Configuration Management
Configuration is now a Pydantic settings model loaded from environment variables or a .env file. Every field has a type, a default, and a description. Configuration errors are caught at startup with a clear error message rather than a cryptic KeyError at runtime.
This makes WZML-X much easier to deploy: copy the example env file, fill in your tokens, run docker-compose up. Done.
Docker Deployment
The entire stack runs in Docker: the bot process, Redis for the task queue, and optionally a web dashboard. The docker-compose.yml is the primary deployment artifact. On a fresh VPS:
git clone https://github.com/SilentDemonSD/WZML-X
cp .env.example .env
# edit .env with your tokens
docker-compose up -d
That’s it. Updates are git pull && docker-compose up -d --build.
What I Learned
Async Python is powerful but requires discipline. asyncio makes concurrency easy but debugging deadlocks and exception propagation requires careful design. The task queue isolates failures: a crashed worker doesn’t bring down the whole bot.

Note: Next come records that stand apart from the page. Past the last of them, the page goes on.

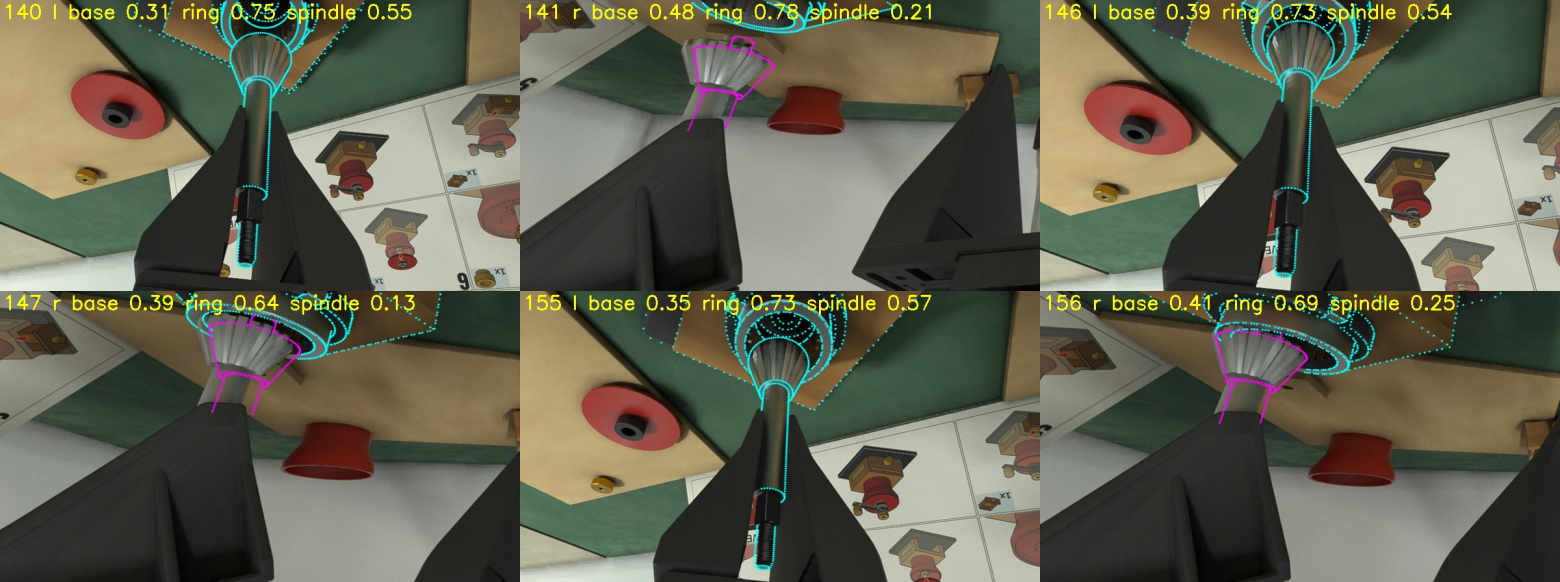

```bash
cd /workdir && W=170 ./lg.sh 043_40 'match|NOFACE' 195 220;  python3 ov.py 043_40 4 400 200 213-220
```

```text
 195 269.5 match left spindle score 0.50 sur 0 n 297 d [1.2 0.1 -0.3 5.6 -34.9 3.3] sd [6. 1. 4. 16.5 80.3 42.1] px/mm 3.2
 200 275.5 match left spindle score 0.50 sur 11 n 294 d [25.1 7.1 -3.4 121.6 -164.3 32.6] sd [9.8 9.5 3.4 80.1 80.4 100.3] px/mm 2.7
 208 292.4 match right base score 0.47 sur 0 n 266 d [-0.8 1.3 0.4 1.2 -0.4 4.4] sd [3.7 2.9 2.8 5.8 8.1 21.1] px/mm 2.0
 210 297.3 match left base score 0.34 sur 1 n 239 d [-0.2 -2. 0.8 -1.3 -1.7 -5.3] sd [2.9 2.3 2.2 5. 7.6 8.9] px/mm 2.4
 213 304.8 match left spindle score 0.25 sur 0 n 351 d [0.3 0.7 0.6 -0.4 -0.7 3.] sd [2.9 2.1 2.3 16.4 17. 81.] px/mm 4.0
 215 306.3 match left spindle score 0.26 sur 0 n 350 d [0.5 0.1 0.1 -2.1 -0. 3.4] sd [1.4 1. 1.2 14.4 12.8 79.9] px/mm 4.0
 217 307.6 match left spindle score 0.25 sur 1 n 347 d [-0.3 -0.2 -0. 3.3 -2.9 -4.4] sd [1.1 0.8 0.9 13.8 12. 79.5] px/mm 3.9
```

Plugin systems pay off slowly, then all at once. The first three plugins were more work than just hardcoding them. By plugin ten, the pattern was paying dividends.
Redis is the right choice for a Telegram bot task queue. It’s fast, the data structures map naturally to queue semantics, and persistence is handled automatically.
WZML-X has over 1,000 stars on GitHub and is actively used by a community of self-hosters. The issues tracker is the best source of feature ideas — users are creative about what they want to automate.